Who really is the odd man out?

As Johnny McQueen, played by James Mason, is shuffled from person to person, group to group, and location to location throughout the first half of Carol Reed’s Odd Man Out, he becomes the obvious title character. Nobody wants him and, like the ball from the old children’s game, McQueen becomes a hot potato. Drop him quick before the police or his friends catch wind becomes the functioning set of rules guiding his interactions. But a wider and more encompassing view of the movie forces the viewer to accept McQueen as not the odd man out but an odd man out as every character who meets McQueen faces a similar sense of impotence when confronted with the forces of fate. Whether the character is Shell, the classic forgotten man portrayed as a mercenary Ms. Flyte,[1] Grannie, the singular widow, or Fencie the Barman, who finds himself squeezed between the unnamed group run by McQueen and the police, each character finds him or her self singled out by fate and placed in a position where they must make a choice to act (by either helping McQueen or surrendering him to the police) or to attempt inaction (by pushing McQueen on to somebody else).

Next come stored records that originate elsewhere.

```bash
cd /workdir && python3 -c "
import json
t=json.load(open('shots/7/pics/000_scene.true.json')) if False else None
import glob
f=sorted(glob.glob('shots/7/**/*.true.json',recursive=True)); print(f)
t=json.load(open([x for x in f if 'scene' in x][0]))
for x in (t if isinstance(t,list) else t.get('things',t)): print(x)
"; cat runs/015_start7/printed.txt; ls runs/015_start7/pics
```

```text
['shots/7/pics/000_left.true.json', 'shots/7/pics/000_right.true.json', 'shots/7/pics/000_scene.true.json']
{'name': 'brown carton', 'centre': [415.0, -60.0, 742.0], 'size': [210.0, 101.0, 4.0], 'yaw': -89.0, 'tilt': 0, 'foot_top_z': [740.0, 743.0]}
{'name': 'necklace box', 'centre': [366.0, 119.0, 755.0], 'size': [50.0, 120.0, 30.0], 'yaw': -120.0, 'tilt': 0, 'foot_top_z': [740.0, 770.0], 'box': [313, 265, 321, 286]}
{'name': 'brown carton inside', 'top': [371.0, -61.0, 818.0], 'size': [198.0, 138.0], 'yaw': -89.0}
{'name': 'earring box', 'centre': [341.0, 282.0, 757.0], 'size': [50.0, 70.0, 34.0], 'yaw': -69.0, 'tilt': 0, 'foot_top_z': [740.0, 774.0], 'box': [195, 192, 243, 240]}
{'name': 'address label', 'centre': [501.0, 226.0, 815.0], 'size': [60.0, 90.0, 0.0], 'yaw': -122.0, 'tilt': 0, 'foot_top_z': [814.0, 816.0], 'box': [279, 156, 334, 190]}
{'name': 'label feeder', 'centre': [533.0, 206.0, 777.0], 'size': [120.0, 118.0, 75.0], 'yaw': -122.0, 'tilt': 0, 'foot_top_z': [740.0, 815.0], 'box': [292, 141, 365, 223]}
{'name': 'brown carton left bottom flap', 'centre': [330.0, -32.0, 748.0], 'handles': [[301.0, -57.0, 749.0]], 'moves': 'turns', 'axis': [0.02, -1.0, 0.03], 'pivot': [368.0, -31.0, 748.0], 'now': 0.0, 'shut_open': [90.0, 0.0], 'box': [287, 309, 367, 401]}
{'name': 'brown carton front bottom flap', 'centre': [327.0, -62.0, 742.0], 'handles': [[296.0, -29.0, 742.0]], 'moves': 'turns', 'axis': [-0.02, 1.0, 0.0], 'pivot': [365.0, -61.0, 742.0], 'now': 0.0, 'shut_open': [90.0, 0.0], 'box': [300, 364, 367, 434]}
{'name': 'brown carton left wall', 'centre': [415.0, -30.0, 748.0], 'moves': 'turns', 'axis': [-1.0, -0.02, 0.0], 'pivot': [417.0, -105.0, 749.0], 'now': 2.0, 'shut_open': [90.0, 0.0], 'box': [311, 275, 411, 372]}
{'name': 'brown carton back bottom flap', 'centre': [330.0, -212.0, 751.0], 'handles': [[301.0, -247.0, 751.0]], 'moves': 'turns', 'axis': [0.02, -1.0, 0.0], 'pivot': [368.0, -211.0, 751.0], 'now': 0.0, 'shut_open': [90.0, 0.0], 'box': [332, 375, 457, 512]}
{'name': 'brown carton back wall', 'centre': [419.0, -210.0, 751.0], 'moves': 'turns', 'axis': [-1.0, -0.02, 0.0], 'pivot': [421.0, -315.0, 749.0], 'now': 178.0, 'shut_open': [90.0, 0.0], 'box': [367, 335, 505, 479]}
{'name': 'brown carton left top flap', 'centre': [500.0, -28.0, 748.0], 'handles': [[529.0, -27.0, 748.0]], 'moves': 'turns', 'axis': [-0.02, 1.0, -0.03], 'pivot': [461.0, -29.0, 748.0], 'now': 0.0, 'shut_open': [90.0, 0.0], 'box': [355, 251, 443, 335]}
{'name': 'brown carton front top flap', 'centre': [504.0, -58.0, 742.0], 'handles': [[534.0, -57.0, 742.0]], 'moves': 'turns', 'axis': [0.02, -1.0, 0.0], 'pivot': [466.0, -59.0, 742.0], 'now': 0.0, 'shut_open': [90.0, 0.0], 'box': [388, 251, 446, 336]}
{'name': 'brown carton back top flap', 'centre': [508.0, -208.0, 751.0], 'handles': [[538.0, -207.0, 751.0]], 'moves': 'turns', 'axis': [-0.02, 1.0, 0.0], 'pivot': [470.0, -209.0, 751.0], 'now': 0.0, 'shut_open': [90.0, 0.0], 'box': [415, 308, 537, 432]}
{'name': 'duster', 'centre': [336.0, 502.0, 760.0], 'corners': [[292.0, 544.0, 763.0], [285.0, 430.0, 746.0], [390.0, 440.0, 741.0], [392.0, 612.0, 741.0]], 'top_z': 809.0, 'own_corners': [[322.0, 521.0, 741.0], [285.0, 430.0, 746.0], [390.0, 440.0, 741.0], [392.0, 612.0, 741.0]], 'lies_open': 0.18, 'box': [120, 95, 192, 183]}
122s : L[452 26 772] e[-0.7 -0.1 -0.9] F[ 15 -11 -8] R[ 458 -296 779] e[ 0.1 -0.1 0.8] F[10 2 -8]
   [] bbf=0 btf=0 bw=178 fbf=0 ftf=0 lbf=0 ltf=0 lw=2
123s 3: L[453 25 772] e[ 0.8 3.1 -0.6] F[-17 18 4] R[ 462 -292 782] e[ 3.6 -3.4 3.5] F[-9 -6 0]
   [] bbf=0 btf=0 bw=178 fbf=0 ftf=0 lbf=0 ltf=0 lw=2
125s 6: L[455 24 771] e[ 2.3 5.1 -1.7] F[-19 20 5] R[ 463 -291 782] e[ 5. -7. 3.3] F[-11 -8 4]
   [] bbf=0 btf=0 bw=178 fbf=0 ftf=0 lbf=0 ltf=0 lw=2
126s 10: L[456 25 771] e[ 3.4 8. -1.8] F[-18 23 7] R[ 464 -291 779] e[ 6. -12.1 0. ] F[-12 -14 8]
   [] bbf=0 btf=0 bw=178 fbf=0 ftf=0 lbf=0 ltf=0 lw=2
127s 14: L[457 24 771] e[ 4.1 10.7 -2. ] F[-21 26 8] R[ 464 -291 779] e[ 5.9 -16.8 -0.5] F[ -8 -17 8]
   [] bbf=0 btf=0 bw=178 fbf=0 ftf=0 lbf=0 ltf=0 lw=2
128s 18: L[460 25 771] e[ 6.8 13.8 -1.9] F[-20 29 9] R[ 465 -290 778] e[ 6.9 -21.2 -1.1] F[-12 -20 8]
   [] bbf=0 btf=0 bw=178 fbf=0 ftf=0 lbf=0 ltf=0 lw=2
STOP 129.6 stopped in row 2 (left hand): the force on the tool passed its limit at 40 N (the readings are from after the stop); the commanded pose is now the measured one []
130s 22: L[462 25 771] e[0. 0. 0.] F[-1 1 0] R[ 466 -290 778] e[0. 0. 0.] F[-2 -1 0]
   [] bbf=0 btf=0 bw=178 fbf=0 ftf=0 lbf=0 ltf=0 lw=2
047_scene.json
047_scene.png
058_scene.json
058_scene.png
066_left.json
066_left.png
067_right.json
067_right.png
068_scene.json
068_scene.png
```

There are two characters in the film who do not meet Johnny McQueen despite their efforts to find him. Through these characters, the viewer is invited to break from what Reed presents visually as reality and to recognize the outsider aspect he or she is being led to experience when watching the movie. These characters subvert the visual reality allowing for various aspects of the movie to operate “out of relation to the first presentation of the subject matter,”[2] which profoundly affects the viewer’s relationship with the film.

The Inspector

The first of these characters, in order of appearance, is Denis O’Dea’s as the Inspector. Shortly after McQueen gives a factory representative a fatal case of lead poisoning and members of his gang spill the story to the local madam, the Inspector arrives at the home of Grannie and Kathleen Sullivan. In film noir cliché, he enters the room last.[3] His authority is marked by the cameras focus of him in the doorway. The emblem on his right arm is highlighted in the shot making it a glowing contrast to the black staff in his left hand. He is justice: Not concerned with right or wrong, the inspector enforces the law on the basis of black and white guilt and innocence. He does not ask why an action was taken; he only seeks the perpetrator. The inspector represents the authority of the city and, due to the nature of Johnny McQueen’s crime, the “civic order [,] which he represents, must be satisfied.”[4]

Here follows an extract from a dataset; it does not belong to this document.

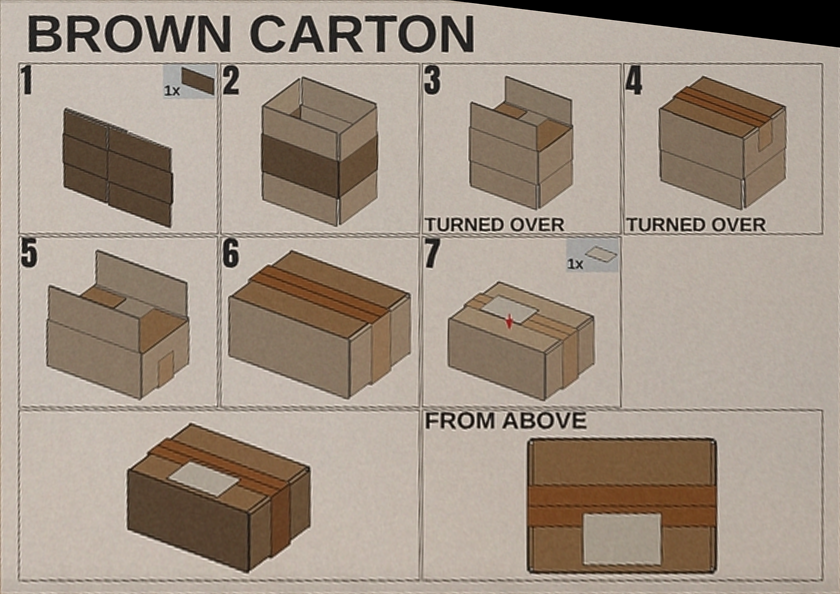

Modern reviews of Odd Man Out note the movie’s “high contrast between light and dark,”[5] in a city defined by its “unforgiving landscape.”[6] As its representative of authority, the inspector embodies these aspects of the city. Sullivan’s love for McQueen is meaningful only as a tool of his capture. The inspector is as unforgiving as the inclement weather that chills the wounded man. The reason or intention behind the crime matters little to the inspector’s motivation of guilt verse innocence in the same way the lighting’s dichotomy allows for either visibility or blindness with no shades of gray. In this way, the inspector, as a character and as a representative of the city, acting as the agent of authority and the tool of civic justice shifts the viewer from watching a nuanced reality to a observing an acted out philosophy in a black and white world. It leaves them removed from the characters – no longer are they simply cheering for either the antagonist or protagonist, they are now looking for a moral and a lesson.

The Priest

A typical counter balance to the man of law, as represented by the inspector, is the priest. Usually Catholic, the priest operates within a society but with an allegiance to a larger organization, the Catholic Church. Father Tom is no exception. In her desire to help McQueen escape the problems of this world, Sullivan goes to Father Tom to discover if he’s heard word of McQueen’s whereabouts. Like the Inspector, the priest also desires to find the fugitive. But, justice is not his concern. He views the world in terms of right and wrong and the ability to be forgiven of one of the graver sins.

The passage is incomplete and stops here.